Наступило молчание. Взоры всех устремились на Бриана де Буагильбера. Он молчал.
– Говори же, – продолжала она, – если ты мужчина, если ты христианин! Говори! Заклинаю тебя одеянием, которое ты носишь, именем, доставшимся тебе в наследие от предков, рыцарством, которым ты похваляешься. Честью твоей матери, могилой и прахом твоего отца! Молю тебя, скажи: правда ли все, что здесь было сказано?
– Отвечай ей, брат, – сказал гроссмейстер, – если только враг рода человеческого, с которым ты борешься, не одолел тебя.
Буагильбера, казалось, обуревали противоречивые страсти, которые исказили лицо его судорогой.
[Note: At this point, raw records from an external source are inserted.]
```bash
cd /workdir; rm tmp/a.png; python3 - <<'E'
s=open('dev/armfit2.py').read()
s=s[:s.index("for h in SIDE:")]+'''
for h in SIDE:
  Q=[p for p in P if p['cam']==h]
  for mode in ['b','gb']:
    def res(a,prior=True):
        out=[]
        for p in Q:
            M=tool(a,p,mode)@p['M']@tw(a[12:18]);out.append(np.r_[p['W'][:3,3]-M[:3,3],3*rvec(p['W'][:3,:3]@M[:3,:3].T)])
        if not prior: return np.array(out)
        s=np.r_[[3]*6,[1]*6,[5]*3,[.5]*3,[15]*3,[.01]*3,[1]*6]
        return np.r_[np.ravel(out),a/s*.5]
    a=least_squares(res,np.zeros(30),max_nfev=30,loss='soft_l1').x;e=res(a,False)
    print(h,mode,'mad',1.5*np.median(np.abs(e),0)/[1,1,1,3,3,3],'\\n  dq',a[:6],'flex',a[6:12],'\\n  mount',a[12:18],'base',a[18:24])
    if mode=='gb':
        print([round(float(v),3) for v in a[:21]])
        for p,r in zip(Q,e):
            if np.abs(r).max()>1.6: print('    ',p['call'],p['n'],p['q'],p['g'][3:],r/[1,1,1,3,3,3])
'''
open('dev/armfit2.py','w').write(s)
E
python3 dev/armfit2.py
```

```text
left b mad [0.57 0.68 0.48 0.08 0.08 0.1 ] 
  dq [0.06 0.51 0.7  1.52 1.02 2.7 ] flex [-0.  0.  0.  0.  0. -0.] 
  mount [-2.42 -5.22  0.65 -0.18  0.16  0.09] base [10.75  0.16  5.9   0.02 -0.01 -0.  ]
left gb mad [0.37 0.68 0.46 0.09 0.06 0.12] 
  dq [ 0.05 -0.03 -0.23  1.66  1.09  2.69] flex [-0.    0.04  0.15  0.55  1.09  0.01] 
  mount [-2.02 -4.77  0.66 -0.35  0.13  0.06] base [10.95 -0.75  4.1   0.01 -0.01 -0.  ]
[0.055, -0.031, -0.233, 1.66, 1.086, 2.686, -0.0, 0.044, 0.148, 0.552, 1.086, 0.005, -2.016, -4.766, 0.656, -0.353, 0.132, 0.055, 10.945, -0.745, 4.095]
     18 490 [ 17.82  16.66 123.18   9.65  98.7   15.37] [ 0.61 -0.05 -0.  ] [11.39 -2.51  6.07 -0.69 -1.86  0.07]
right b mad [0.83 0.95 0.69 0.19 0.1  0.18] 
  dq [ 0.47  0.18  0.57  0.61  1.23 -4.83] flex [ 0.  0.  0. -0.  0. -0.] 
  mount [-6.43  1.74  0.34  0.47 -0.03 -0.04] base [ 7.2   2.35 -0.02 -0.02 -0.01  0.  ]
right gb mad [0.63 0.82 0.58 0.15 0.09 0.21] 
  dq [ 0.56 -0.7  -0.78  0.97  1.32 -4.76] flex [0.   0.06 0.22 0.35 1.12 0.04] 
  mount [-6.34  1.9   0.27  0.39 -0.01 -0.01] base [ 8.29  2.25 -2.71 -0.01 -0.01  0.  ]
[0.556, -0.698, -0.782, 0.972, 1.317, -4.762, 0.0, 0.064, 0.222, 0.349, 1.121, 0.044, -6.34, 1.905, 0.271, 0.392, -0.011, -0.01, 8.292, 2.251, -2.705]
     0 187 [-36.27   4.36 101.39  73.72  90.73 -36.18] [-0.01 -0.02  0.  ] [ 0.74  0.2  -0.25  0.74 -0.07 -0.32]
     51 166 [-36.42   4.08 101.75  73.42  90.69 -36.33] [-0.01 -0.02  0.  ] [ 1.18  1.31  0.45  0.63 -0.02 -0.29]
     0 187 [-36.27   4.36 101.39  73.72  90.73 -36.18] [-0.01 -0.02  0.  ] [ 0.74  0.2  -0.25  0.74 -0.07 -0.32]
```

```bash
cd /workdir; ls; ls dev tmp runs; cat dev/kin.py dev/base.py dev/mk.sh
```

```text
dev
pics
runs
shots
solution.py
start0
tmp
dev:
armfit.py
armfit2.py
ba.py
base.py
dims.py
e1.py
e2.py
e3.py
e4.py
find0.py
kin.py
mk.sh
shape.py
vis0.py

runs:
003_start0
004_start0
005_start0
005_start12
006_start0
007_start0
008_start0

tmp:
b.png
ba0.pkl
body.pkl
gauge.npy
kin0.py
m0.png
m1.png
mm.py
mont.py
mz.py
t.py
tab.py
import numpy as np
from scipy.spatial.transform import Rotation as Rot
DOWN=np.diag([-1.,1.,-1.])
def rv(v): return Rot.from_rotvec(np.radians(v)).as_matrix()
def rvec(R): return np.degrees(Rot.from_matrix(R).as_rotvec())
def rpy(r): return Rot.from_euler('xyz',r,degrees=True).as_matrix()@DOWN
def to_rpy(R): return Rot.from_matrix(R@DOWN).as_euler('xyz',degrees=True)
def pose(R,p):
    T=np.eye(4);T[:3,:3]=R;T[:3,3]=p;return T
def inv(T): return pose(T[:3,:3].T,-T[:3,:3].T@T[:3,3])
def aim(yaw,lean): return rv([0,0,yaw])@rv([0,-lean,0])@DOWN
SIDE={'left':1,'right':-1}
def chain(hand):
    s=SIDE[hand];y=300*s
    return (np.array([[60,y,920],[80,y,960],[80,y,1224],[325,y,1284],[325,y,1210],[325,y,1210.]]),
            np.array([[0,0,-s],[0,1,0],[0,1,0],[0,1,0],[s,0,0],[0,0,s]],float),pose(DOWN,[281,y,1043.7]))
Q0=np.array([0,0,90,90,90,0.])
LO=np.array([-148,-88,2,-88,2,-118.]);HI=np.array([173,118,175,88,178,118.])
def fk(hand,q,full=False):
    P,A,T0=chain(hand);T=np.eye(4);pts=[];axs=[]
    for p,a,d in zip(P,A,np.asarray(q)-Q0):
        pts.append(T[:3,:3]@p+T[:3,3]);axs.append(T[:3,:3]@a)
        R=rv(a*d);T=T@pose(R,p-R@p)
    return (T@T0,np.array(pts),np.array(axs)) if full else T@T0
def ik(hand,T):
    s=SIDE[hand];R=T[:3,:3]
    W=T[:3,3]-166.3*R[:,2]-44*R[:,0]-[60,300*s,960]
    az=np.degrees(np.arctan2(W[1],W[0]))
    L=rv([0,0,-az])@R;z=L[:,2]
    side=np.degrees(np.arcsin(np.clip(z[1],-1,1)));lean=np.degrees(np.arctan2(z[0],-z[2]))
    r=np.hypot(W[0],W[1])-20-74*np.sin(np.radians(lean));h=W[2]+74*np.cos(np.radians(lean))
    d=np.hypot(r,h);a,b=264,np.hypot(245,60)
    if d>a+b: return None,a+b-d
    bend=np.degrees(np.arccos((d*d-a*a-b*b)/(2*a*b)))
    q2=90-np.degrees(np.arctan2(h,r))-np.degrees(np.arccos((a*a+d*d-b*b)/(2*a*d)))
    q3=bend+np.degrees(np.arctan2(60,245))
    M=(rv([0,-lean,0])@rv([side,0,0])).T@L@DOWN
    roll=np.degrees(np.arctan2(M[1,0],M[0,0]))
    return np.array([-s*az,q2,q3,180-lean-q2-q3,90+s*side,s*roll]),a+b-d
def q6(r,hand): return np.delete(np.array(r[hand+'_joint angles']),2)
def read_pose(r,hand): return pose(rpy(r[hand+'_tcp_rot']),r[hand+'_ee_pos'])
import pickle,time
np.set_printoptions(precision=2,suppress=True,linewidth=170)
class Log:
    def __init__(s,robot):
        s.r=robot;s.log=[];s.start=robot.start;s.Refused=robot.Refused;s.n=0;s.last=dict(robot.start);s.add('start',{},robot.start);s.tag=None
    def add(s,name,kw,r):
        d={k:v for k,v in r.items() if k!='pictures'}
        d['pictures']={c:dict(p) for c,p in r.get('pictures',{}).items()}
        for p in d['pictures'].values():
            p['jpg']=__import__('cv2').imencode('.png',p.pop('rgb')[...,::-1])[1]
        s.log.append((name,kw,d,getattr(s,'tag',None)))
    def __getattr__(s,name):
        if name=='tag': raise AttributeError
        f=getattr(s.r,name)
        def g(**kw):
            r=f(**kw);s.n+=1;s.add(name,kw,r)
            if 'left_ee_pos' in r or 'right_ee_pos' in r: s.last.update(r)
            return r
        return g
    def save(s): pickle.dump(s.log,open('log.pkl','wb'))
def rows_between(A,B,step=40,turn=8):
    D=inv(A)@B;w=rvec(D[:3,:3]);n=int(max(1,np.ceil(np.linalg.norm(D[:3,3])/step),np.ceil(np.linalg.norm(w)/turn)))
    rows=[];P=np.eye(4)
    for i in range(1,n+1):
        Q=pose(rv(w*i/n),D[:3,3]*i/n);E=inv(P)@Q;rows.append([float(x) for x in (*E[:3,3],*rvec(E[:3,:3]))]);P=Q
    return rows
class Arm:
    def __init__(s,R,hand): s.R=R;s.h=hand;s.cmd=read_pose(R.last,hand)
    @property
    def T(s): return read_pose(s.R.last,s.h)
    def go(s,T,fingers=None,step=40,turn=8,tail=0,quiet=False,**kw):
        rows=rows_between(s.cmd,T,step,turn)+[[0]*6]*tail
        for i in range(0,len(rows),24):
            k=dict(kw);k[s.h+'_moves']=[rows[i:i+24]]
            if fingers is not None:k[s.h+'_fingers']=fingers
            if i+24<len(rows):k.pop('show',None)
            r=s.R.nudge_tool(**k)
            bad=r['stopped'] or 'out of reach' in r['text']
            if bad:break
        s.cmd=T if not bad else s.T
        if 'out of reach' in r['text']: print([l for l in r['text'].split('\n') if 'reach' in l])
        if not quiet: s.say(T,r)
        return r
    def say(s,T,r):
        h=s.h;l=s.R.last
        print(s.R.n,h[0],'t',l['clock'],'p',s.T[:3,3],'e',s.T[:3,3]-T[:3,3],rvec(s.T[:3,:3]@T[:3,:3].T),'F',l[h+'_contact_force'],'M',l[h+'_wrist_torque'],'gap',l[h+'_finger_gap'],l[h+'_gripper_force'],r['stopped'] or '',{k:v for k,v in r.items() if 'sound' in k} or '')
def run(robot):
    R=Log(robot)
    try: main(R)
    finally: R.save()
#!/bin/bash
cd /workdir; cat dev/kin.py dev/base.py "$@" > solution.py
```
Наконец он смог только с величайшим усилием выговорить, глядя на Ревекку:
– Письмена, письмена…
– Вот, – молвил Бомануар, – вот это поистине неоспоримое свидетельство. Жертва ее колдовства только и могла сослаться на роковые письмена, начертанные заклинания, которые вынуждают его молчать.
Но Ревекка иначе истолковала эти слова. Мельком взглянув на обрывок пергамента, который она продолжала держать в руке, она прочла написанные там по-арабски слова: «Проси защитника».